Positivism and Its Critics

Positivism is a position in the philosophy of science that emphasizes the importance of observation for the growth of knowledge and thus considers the measurement of phenomena as central to the development of understanding. In its more sophisticated characterizations, however, it recognizes the need for a theoretical framework within which to structure data. Karl Popper, the philosopher of science, argued that theories should be tested against data with the intention of their falsification and subsequent replacement with improved theoretical models. In this way, science would contribute a closer and closer approximation to the truth of how phenomena work and the causal relations between these phenomena. Positivism has been widely applied in the natural sciences, where empirical observation is used to generate theories and models that can be generalized.
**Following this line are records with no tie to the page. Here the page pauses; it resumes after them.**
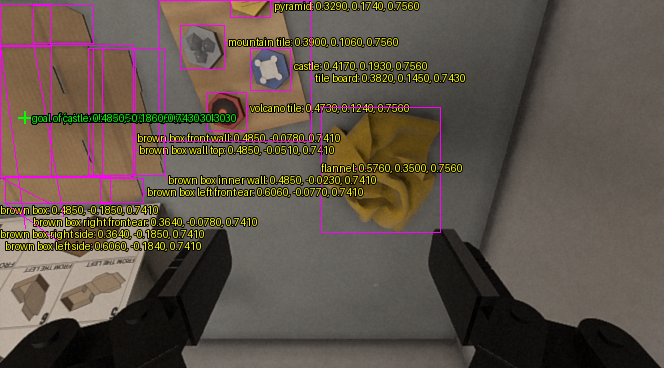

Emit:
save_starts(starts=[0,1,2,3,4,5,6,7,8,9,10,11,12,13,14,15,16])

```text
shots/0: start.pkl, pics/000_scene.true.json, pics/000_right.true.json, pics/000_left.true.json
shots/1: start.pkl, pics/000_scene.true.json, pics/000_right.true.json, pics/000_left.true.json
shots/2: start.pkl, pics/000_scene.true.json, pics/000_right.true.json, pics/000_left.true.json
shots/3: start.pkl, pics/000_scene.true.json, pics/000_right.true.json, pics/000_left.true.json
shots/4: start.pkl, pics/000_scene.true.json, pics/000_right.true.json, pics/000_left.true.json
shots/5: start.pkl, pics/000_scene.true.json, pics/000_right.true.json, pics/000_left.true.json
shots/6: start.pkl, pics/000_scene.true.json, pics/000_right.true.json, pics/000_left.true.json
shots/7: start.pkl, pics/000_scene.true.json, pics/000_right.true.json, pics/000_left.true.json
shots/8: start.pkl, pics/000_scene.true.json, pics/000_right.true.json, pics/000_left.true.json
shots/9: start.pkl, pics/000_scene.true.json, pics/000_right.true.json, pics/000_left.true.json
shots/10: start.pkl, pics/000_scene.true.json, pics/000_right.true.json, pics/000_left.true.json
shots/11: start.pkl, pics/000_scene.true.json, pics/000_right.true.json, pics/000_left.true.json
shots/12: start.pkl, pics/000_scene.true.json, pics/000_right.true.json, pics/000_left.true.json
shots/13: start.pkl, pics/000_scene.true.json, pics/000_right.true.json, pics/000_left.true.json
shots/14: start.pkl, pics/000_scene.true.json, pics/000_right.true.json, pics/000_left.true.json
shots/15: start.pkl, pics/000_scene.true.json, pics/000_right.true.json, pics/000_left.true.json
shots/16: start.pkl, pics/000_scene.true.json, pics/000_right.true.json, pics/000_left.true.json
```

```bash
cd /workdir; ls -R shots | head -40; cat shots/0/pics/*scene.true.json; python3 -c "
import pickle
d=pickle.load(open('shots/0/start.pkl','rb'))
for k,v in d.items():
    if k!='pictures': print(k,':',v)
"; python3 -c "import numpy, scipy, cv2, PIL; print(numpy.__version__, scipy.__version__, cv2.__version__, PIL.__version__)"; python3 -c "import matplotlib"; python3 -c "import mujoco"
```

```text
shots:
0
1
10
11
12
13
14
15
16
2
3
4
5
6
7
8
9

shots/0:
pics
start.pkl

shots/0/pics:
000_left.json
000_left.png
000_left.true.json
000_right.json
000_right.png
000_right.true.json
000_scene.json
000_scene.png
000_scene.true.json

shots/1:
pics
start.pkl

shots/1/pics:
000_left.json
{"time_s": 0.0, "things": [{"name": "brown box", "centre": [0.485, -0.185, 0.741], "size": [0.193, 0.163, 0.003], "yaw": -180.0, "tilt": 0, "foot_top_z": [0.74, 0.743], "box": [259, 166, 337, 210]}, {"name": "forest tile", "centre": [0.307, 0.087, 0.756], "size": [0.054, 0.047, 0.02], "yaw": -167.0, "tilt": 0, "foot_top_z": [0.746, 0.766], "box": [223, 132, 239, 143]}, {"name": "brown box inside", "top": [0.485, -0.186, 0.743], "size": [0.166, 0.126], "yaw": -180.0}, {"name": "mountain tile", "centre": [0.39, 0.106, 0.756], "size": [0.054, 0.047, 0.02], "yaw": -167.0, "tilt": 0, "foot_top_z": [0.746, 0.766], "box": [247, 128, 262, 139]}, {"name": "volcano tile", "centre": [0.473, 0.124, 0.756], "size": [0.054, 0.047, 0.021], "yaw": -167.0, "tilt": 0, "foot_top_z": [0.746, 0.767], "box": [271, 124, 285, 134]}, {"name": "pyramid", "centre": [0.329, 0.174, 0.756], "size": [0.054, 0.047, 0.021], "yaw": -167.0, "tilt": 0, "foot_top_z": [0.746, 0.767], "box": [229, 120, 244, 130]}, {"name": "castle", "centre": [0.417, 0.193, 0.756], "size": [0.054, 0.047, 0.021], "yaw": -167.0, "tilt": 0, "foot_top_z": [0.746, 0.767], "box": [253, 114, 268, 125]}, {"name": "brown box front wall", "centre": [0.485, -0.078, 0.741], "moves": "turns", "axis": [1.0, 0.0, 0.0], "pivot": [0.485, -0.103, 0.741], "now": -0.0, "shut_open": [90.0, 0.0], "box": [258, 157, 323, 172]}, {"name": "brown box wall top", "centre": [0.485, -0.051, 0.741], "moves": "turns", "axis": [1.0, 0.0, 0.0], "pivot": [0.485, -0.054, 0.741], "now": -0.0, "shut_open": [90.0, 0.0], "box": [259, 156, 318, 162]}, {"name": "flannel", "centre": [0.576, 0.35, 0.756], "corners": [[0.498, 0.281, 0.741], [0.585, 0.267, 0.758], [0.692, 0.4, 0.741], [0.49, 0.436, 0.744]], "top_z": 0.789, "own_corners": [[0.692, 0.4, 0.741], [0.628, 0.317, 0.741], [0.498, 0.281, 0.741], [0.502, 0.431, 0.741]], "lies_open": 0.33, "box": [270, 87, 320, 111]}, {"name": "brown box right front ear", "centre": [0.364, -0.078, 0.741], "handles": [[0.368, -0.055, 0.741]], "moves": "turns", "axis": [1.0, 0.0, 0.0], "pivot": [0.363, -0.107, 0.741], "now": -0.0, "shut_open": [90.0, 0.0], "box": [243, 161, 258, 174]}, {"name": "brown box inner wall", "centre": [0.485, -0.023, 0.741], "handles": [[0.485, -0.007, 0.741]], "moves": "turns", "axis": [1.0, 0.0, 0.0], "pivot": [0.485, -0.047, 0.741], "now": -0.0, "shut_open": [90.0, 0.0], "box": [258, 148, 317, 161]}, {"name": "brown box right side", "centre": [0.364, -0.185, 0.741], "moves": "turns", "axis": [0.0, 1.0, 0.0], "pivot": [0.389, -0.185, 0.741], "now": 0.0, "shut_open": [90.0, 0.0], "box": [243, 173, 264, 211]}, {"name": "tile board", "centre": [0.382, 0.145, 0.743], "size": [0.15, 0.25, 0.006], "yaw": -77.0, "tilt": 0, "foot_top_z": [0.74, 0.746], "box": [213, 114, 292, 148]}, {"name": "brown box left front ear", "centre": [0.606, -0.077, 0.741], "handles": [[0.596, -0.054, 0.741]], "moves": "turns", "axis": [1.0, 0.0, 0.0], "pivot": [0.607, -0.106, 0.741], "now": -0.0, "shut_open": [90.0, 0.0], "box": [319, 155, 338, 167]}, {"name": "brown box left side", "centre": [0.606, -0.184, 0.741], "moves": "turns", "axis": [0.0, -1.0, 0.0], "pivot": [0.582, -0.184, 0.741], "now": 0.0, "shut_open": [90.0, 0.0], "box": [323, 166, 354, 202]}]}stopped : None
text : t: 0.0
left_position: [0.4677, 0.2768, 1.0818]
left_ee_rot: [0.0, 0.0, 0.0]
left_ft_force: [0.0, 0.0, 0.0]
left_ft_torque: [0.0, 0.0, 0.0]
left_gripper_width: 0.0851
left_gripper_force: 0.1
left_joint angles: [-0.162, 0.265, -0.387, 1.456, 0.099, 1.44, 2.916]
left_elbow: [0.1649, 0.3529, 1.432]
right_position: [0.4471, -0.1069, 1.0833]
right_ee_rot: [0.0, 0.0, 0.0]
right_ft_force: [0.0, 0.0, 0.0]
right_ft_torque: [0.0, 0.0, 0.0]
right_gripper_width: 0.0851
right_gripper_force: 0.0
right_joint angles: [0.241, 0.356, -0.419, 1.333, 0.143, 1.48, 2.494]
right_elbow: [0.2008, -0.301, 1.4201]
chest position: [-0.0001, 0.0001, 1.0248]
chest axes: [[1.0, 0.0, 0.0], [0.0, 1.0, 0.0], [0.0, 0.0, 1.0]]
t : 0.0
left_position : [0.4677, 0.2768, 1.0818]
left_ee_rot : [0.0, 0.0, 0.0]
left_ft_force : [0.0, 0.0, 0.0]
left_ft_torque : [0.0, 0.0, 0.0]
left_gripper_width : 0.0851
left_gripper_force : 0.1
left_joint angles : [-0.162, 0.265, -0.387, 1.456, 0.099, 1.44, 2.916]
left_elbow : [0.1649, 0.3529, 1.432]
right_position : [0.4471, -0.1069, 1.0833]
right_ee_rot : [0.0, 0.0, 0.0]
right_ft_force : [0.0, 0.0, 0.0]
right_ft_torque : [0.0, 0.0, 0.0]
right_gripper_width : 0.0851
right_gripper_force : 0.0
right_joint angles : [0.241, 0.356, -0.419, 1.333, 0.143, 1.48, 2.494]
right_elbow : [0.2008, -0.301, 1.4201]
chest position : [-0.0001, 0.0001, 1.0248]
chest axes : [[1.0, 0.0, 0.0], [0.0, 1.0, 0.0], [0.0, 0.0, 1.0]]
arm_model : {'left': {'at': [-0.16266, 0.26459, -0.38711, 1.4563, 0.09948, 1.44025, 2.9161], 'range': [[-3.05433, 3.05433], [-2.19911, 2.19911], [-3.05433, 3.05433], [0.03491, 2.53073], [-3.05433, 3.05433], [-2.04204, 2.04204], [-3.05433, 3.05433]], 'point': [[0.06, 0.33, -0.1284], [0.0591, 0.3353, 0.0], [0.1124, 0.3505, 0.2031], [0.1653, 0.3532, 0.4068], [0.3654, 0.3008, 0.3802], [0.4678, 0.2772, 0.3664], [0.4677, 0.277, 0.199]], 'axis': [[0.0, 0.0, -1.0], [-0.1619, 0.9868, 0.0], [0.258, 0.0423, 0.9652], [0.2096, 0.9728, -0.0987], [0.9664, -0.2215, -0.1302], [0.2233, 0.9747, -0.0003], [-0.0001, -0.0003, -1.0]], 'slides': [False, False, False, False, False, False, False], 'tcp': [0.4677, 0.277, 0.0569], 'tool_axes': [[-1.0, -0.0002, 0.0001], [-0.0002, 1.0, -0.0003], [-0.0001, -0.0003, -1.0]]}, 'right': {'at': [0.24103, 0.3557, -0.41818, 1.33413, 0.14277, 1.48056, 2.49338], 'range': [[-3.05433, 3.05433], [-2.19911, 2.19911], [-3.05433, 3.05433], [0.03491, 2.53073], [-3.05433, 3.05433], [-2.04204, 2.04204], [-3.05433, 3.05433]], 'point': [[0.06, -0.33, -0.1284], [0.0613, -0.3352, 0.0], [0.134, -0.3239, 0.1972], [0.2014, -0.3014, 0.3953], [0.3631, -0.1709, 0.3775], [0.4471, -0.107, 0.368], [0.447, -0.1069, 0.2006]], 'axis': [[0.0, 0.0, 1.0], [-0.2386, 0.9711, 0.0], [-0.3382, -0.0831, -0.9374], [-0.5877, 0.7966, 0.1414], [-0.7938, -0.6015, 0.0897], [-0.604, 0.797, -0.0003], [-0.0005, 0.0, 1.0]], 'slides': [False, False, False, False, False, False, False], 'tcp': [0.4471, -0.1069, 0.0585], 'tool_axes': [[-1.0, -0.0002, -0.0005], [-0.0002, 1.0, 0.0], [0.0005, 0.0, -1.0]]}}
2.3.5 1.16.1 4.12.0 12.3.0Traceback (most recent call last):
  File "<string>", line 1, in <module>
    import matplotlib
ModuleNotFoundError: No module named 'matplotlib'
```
This approach rejects nonobservable (and hence untestable) sources of knowledge as unscientific.

Positivism can be criticized for ruling out various sources of understanding of the world including those deriving from human experiences, reasoning, or interpretation as inappropriate for scientific enquiry. In the social sciences, these sources of understanding (e.g., qualitative interview data) are of great importance as bases for the growth of knowledge, and many areas of social scientific enquiry would be impoverished without recourse to such sources because this interpretative work is itself the subject of interest. A second criticism is that positivism ignores context and attempts to establish generalities independent of setting. In social science, setting is often an integral component of activity and as such, cannot be discounted—indeed, claims to knowledge require full contextualization. A third criticism is that as social order emerges from the sense making of human beings it will be largely contingent upon value-perspectives, and it is problematic to describe a single truth concerning the nature of the social world. Finally, positivism is committed to removing subjectivity from knowledge growth and thus denies any role for reflexivity among researchers.

For these reasons, positivism has been widely criticized since the inception of social science and has been largely replaced with postpositivist epistemologies (theories of knowledge) and ontologies (theories of the nature of reality), particularly in qualitative research. For postpositivists, while the pursuit of knowledge remains an aim of social scientific enquiry, the concept of an absolute truth may be seen as an aspiration rather than as something that can be discovered once and for all. Understanding rather than explanation is sometimes regarded as the objective of postpositivist enquiry, and this objective is often further constrained by acknowledgments of context and contingency. Furthermore, in postpositivism the role of the researcher as interpreter of data is fully acknowledged, as is the importance of reflexivity in research practice.